Interpreting life through beliefs
One of the most fascinating aspects of self-knowledge is the ability to sit down at the couch with nothing to do or think about and just enjoy that moment for the emptiness of it.
To be empty is a delightful feeling.
No thoughts to think about. No beliefs to be fearful of. No memories to fantasize with.
The thoughts appear slowly, but then to observe them as we see a distant star in the sky, is all there is. I wouldn’t dare to call that “my thought” as I wouldn’t call that star, “my star.”
If there is identification with that thought, then that thought becomes “mine” and with that an emotion will appear as a consequence of that possession.
Do we need any scientific evidence to become aware that those thoughts are not created by “us”?
Find out for yourself by getting rid of all beliefs in your mind. The first and most challenging belief is the existence of the “I.”
is it too drastic, huh?
Maybe we just need less distraction and entertainment and more idle time to reflect, to recharge, to feel life, to observe.
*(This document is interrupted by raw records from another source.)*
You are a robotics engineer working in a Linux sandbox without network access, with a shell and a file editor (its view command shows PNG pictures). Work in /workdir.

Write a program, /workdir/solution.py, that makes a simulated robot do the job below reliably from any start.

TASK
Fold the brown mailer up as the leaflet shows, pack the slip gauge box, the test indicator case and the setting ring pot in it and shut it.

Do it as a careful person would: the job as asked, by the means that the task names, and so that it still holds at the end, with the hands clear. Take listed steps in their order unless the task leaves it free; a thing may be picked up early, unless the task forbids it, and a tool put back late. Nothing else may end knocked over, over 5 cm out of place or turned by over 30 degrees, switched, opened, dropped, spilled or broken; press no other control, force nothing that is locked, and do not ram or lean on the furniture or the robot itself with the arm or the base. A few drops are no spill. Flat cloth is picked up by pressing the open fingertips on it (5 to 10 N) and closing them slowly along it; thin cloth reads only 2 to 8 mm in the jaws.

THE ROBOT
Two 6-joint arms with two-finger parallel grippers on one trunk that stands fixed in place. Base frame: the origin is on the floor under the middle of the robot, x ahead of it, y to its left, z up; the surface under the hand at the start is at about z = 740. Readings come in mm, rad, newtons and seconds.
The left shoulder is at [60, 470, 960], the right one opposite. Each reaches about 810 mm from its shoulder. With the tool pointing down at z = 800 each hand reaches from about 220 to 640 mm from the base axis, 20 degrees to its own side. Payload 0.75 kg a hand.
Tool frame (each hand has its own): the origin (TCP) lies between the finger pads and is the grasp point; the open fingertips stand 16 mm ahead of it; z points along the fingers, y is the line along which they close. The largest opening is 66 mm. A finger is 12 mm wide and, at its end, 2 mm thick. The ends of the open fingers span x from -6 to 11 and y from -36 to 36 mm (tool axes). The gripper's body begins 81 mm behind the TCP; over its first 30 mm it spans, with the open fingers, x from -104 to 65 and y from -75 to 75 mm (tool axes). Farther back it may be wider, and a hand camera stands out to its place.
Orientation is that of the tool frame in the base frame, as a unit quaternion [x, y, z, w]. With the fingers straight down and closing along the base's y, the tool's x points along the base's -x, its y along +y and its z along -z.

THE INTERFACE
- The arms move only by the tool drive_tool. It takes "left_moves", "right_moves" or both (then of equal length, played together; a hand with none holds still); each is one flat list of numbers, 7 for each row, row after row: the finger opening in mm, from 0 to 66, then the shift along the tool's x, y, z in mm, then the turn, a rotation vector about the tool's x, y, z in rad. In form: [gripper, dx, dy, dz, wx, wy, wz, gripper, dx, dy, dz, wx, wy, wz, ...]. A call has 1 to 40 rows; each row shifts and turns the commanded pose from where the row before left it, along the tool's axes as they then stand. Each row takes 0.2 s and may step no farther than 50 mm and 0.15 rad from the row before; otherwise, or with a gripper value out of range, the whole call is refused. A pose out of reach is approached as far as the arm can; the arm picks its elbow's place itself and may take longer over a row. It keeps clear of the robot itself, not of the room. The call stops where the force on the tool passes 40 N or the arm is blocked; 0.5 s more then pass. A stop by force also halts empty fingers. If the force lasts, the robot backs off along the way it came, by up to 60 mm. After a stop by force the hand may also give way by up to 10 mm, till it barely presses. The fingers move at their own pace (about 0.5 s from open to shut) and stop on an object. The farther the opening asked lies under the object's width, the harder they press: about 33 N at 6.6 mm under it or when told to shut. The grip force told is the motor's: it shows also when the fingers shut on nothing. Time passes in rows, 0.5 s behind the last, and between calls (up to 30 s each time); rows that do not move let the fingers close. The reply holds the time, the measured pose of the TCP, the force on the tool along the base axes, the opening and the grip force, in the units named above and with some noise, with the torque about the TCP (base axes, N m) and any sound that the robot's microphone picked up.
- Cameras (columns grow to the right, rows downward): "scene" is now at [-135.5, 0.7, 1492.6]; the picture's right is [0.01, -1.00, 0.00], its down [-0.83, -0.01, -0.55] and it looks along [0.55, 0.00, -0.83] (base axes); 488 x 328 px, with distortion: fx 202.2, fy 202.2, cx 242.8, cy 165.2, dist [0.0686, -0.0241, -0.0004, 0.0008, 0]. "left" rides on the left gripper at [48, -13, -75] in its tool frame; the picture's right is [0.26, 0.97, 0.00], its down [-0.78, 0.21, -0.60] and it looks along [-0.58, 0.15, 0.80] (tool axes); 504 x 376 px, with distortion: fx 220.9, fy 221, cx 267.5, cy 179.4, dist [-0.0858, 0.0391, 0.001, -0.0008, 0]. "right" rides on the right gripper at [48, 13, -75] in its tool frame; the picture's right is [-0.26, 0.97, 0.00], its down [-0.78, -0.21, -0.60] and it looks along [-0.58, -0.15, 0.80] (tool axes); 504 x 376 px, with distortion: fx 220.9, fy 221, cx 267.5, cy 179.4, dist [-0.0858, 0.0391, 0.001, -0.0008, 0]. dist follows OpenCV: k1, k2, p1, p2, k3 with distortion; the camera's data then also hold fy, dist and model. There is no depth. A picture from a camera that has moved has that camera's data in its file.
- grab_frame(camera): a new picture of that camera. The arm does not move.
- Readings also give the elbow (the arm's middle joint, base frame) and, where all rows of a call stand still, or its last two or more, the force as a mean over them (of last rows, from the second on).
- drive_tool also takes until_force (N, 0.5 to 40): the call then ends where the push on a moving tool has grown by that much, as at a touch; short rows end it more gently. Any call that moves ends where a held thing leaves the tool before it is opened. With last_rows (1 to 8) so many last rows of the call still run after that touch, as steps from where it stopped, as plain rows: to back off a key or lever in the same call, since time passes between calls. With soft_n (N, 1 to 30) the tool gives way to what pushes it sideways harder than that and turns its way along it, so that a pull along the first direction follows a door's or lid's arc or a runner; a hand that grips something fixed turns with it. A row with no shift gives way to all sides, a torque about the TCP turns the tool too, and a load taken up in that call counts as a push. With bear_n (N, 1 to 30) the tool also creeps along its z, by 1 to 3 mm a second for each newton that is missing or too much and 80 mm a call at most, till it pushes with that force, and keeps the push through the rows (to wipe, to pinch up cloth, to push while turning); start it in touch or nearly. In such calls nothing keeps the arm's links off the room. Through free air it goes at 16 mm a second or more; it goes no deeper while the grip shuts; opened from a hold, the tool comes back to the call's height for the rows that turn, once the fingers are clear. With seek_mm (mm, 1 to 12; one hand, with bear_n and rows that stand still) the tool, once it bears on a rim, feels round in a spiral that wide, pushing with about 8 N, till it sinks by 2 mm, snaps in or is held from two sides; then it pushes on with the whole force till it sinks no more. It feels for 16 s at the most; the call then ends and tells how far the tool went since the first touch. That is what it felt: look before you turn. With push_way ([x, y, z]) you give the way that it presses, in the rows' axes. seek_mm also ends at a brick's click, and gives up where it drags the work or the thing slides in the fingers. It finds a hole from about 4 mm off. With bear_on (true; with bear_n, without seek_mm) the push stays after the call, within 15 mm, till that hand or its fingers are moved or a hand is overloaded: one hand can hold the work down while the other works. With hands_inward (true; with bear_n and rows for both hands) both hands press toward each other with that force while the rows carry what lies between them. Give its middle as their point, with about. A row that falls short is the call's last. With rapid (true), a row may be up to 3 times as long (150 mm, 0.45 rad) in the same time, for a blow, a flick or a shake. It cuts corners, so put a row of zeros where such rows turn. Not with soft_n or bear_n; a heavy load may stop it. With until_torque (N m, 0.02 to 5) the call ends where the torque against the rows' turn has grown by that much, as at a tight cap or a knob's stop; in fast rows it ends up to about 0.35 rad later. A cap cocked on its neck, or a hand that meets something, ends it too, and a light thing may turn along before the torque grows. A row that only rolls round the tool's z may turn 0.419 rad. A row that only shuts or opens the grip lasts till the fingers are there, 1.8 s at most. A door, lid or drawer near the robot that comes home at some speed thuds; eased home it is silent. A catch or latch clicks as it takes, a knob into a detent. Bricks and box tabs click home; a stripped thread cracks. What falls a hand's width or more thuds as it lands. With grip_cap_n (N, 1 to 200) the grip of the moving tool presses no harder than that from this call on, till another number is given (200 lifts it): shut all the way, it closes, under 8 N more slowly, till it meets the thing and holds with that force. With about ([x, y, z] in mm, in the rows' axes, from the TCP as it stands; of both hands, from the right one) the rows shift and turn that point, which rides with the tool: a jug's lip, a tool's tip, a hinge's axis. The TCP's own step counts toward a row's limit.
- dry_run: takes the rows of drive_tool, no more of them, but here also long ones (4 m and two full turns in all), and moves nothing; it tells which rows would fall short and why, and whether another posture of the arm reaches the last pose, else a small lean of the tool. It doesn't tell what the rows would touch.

Seeing life and feeling it, does not require interpretation of any kind.
Any belief system or tradition is merely a way to interpret life.
If you are a seeker and you worry that “idle hands are the devil’s workshop” let me share a secret with you: When you feel gratitude and appreciation of life from your heart, there is no one who can take you to the “underworld.”
My friend Mathias shared that with me, but I put that advice into practice, so it is “my” secret now.
On the other hand, if you become an intellectual head, thinking and analyzing beliefs, then you’d better do lots of “good things” to get “busy” with, before your unobserved mind takes you to wild trips.
Seeing the world through borrowed glasses of some ideology or tradition will not allow someone to put the time where it is most important.
What is that place?
That which is known as the “I.”
To discover that which we call “the self” is to fully live life.
Without that self-discovery all we have left is pointless activities, which we may call with several glorious labels… but at the end it is just to kill time… until time kills the one… who practiced killing time. Karma! 🙂
No interpretations in that.
Take care amigo! 🙂
First I would like to thnak you for your sharing of your experiences in life and how to live life with more meaning with freedom and connection:)
I have used your blog to experience for myself and the most useful thing has been about really just re-connected with now, being present and being in the flow of life. It has made me appreciate how narrow minded it seemed I had become whilst living what I thought was the ultimate spiritual life!
I guess I have a few questions for you, which you may like to answer?! I don’t wish to depend on any one individual anymore or anyone for that matter, so I ask you whilst aware of dependency traps!
I have been walking the path of life closely with the Brahma Kumaris for the last 10 years. I felt it was the truth, that this was God, that heaven was my birthright and many other things which are taught by the BKs. I feel now that I am questioning all of what I believed in and finding that if feels like I don’t necassarily find all of the BK teaching to be so much ‘the only path’ now….what concerns me though is that to be open to life and to really make the journey of life my own, opens up a lot of joy and possibilities, whilst also opening up loneliness and uncertainty. I really feel in some ways that I have neglected many things in life over the last 10 years, whilst in the pursuit of purity and peace…whilst I have had many beautiful experiences as a BK, I also feel I have rejected a lot of life and suppressed a lot of feelings/emotions…life isn’t always so easy;-/
I guess I have isolated myself from the bigger picture of life in pursuit of a ‘spiritual lifestyle’. By being more open recently I can see that people in the world are much broader than simply ‘shrudras’ and that there is a lot to be gained and experienced through friendships with people who don’t label themselves as BKs!
In going with the flow and as you shared recently about flowing with the wind, I can see when I allow this, it is a beautiful experience. I have a concern though!-0…If (hypothetical question) I am in a relationship and with children who depend on me and if in going with the flow, I find I connect with someone else who I’d like to spend more time with than my partner and children, then is this still going with the flow?! Sometimes, it seems desires can drive us more than our deeper purpose and the ‘damage’ caused could be greater….of course, suppression of lust, desire, needs for companionship wouldn’t be helpful either….
Last comment/question (honest) as otherwise I am going on too much! It feels like the last 10 years has been a lot about battling with lust and suppressing many interests in life, including being close to people, in particular females. I used to have the best (and worst!) time with girlfriends in the past. Somehow, I feel that I have been suppressing my desires, emotions and that nothing has really gone away…now I’m confused. Do I want a pure lifestyle? Would I rather be close to another person again? In being close to another, would I open up to being exreme in lust again?!